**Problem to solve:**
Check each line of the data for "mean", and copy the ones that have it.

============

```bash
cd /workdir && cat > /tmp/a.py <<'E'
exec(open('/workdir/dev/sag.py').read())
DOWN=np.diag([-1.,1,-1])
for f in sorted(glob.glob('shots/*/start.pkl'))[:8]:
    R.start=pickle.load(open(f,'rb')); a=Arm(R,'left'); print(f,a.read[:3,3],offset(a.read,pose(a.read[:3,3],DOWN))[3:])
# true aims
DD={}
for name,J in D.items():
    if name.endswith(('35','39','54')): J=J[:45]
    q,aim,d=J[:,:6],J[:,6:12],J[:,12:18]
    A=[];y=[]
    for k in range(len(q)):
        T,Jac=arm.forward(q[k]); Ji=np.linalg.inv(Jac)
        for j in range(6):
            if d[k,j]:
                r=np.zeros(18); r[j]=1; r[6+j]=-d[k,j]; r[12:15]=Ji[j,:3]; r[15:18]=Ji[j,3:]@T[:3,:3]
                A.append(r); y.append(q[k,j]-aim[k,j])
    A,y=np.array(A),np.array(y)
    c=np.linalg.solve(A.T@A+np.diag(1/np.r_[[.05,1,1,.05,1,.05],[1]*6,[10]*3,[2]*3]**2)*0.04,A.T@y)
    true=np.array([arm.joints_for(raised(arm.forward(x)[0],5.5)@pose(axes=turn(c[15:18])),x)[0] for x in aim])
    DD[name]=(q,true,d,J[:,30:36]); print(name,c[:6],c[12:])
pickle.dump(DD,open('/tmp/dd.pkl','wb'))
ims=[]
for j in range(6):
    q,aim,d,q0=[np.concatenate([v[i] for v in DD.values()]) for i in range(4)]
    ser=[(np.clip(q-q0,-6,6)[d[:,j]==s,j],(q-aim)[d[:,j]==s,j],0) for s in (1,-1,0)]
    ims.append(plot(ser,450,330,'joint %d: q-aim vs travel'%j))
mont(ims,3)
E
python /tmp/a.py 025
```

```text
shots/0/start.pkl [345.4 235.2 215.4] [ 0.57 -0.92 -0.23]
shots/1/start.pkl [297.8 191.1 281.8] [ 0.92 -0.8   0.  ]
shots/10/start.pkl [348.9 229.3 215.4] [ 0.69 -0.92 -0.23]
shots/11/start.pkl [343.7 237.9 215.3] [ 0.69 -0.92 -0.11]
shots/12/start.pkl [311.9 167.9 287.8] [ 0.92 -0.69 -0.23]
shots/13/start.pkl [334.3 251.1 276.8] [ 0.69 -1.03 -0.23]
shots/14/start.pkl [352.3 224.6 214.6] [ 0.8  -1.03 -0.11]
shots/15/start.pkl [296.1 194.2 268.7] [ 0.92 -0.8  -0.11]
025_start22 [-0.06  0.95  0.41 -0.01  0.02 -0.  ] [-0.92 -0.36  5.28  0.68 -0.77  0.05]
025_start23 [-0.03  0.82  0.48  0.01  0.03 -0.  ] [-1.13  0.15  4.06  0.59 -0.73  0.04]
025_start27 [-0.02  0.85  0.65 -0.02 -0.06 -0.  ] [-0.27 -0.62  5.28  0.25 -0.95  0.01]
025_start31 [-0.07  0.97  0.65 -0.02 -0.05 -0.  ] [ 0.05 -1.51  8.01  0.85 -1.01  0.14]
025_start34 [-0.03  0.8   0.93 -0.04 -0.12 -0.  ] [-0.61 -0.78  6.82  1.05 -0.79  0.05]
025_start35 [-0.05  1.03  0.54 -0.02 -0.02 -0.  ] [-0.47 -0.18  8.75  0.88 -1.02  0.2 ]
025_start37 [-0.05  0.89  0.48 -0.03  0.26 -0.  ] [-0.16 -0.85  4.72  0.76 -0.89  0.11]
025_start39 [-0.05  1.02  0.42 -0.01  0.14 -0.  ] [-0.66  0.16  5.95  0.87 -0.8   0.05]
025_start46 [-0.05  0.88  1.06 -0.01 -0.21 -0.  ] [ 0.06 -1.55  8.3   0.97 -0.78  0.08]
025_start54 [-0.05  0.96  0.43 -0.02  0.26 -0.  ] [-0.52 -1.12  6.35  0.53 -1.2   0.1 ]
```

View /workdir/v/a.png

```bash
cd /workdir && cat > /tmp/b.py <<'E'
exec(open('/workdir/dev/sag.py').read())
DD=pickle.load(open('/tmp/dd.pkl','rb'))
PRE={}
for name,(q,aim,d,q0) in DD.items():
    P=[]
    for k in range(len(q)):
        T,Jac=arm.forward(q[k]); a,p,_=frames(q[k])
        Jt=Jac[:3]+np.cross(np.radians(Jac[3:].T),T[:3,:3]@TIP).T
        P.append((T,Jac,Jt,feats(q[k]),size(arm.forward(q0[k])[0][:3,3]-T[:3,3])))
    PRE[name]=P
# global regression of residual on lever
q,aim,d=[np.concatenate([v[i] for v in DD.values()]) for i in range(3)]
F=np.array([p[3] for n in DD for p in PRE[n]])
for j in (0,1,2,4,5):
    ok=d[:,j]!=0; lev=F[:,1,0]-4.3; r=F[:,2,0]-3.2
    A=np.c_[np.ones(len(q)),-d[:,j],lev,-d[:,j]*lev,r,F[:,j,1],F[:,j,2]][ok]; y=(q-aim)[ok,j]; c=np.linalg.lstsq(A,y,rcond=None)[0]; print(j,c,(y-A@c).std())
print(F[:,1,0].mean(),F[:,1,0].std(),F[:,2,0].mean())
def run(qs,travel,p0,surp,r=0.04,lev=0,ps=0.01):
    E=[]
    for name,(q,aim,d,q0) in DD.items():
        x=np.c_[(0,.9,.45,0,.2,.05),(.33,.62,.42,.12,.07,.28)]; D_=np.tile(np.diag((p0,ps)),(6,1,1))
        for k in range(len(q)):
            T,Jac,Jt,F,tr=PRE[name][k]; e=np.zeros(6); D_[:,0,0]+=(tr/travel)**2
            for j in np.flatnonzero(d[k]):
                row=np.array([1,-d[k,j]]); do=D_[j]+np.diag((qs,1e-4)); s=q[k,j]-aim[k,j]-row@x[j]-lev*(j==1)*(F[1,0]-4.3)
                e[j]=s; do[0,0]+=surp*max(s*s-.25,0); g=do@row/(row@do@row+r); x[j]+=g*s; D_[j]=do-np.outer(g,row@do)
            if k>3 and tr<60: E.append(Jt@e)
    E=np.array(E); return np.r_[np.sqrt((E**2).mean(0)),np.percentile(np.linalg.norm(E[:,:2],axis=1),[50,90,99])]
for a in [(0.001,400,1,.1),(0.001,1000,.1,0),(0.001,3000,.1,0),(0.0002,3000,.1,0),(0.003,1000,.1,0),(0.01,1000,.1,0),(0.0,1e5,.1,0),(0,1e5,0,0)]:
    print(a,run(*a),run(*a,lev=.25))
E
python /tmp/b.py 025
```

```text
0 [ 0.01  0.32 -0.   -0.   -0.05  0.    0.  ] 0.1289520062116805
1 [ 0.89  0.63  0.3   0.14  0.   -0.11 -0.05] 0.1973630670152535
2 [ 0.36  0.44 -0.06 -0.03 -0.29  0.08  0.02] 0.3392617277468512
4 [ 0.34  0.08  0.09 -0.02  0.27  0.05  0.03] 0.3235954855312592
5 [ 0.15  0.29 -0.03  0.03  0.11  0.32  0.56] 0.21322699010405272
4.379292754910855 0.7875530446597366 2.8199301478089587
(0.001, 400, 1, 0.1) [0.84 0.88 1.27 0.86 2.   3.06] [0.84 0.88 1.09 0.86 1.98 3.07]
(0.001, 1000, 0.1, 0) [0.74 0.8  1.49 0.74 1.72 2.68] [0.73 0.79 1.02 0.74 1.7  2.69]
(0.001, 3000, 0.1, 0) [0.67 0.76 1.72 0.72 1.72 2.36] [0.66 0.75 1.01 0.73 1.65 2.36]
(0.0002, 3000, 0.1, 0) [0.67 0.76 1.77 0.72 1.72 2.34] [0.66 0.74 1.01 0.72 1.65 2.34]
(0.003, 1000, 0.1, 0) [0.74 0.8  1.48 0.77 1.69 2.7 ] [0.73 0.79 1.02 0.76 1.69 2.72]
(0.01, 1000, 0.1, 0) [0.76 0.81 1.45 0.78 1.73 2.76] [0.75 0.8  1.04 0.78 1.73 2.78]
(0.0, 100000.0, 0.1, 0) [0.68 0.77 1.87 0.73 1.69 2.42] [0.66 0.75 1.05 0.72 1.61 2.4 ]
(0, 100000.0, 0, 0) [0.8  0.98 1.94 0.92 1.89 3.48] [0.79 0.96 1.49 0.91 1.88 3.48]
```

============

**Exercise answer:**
print(F[:,1,0].mean(),F[:,1,0].std(),F[:,2,0].mean())
    E=np.array(E); return np.r_[np.sqrt((E**2).mean(0)),np.percentile(np.linalg.norm(E[:,:2],axis=1),[50,90,99])]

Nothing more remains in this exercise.